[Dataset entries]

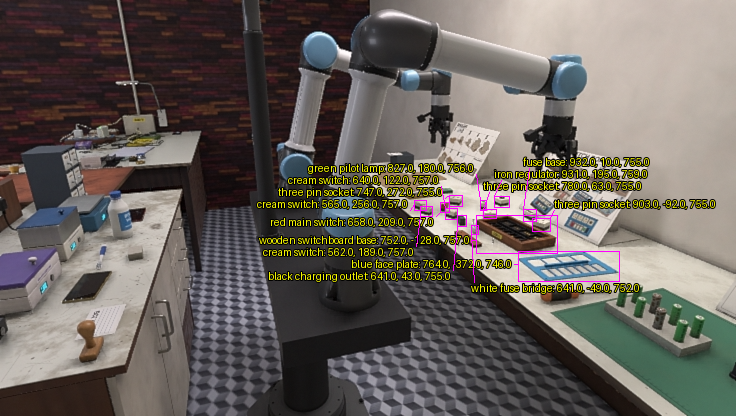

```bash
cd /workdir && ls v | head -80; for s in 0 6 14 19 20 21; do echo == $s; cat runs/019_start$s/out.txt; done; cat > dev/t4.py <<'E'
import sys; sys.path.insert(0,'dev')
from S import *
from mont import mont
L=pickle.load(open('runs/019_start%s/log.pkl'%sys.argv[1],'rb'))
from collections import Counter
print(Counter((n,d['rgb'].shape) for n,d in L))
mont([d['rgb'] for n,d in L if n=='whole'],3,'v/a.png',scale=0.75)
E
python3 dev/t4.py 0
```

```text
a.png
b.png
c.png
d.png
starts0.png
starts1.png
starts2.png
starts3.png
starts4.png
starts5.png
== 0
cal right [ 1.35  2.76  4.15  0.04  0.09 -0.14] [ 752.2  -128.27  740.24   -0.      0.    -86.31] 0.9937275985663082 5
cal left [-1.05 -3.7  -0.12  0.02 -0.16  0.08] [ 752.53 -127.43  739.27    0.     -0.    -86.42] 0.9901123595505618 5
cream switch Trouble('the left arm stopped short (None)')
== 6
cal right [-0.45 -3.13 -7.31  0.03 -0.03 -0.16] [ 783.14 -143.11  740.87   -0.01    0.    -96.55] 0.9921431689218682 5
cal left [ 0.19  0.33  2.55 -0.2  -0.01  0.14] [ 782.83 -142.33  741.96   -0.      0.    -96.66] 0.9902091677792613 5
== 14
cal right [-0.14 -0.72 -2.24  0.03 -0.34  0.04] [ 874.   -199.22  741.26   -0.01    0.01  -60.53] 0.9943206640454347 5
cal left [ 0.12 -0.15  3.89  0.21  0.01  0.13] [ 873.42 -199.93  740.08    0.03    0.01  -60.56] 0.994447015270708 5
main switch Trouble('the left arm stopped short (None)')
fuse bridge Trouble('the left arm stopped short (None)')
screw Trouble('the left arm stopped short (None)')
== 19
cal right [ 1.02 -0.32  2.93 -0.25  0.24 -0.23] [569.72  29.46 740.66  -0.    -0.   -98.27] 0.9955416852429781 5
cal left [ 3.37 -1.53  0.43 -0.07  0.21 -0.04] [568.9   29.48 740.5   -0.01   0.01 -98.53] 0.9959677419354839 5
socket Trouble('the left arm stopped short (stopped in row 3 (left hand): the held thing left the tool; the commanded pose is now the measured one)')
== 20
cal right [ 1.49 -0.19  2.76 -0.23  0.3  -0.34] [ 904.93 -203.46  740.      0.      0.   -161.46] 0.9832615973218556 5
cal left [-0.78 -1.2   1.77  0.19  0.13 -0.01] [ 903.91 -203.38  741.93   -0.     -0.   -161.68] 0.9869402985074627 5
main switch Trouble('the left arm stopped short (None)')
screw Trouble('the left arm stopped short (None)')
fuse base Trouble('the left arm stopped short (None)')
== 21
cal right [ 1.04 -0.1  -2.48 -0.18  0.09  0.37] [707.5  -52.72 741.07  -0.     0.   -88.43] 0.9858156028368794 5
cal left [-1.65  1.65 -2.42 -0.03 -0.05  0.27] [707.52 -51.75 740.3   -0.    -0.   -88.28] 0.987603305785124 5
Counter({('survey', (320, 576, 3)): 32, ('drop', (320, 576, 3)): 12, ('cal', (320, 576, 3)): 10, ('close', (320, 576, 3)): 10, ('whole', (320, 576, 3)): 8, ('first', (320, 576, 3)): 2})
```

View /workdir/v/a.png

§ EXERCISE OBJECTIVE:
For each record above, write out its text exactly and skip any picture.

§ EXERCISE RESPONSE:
```bash
cd /workdir && ls v | head -80; for s in 0 6 14 19 20 21; do echo == $s; cat runs/019_start$s/out.txt; done; cat > dev/t4.py <<'E'
import sys; sys.path.insert(0,'dev')
from S import *
from mont import mont
L=pickle.load(open('runs/019_start%s/log.pkl'%sys.argv[1],'rb'))
from collections import Counter
print(Counter((n,d['rgb'].shape) for n,d in L))
mont([d['rgb'] for n,d in L if n=='whole'],3,'v/a.png',scale=0.75)
E
python3 dev/t4.py 0
```

```text
a.png
b.png
c.png
d.png
starts0.png
starts1.png
starts2.png
starts3.png
starts4.png
starts5.png
== 0
cal right [ 1.35  2.76  4.15  0.04  0.09 -0.14] [ 752.2  -128.27  740.24   -0.      0.    -86.31] 0.9937275985663082 5
cal left [-1.05 -3.7  -0.12  0.02 -0.16  0.08] [ 752.53 -127.43  739.27    0.     -0.    -86.42] 0.9901123595505618 5
cream switch Trouble('the left arm stopped short (None)')
== 6
cal right [-0.45 -3.13 -7.31  0.03 -0.03 -0.16] [ 783.14 -143.11  740.87   -0.01    0.    -96.55] 0.9921431689218682 5
cal left [ 0.19  0.33  2.55 -0.2  -0.01  0.14] [ 782.83 -142.33  741.96   -0.      0.    -96.66] 0.9902091677792613 5
== 14
cal right [-0.14 -0.72 -2.24  0.03 -0.34  0.04] [ 874.   -199.22  741.26   -0.01    0.01  -60.53] 0.9943206640454347 5
cal left [ 0.12 -0.15  3.89  0.21  0.01  0.13] [ 873.42 -199.93  740.08    0.03    0.01  -60.56] 0.994447015270708 5
main switch Trouble('the left arm stopped short (None)')
fuse bridge Trouble('the left arm stopped short (None)')
screw Trouble('the left arm stopped short (None)')
== 19
cal right [ 1.02 -0.32  2.93 -0.25  0.24 -0.23] [569.72  29.46 740.66  -0.    -0.   -98.27] 0.9955416852429781 5
cal left [ 3.37 -1.53  0.43 -0.07  0.21 -0.04] [568.9   29.48 740.5   -0.01   0.01 -98.53] 0.9959677419354839 5
socket Trouble('the left arm stopped short (stopped in row 3 (left hand): the held thing left the tool; the commanded pose is now the measured one)')
== 20
cal right [ 1.49 -0.19  2.76 -0.23  0.3  -0.34] [ 904.93 -203.46  740.      0.      0.   -161.46] 0.9832615973218556 5
cal left [-0.78 -1.2   1.77  0.19  0.13 -0.01] [ 903.91 -203.38  741.93   -0.     -0.   -161.68] 0.9869402985074627 5
main switch Trouble('the left arm stopped short (None)')
screw Trouble('the left arm stopped short (None)')
fuse base Trouble('the left arm stopped short (None)')
== 21
cal right [ 1.04 -0.1  -2.48 -0.18  0.09  0.37] [707.5  -52.72 741.07  -0.     0.   -88.43] 0.9858156028368794 5
cal left [-1.65  1.65 -2.42 -0.03 -0.05  0.27] [707.52 -51.75 740.3   -0.    -0.   -88.28] 0.987603305785124 5
Counter({('survey', (320, 576, 3)): 32, ('drop', (320, 576, 3)): 12, ('cal', (320, 576, 3)): 10, ('close', (320, 576, 3)): 10, ('whole', (320, 576, 3)): 8, ('first', (320, 576, 3)): 2})
```

View /workdir/v/a.png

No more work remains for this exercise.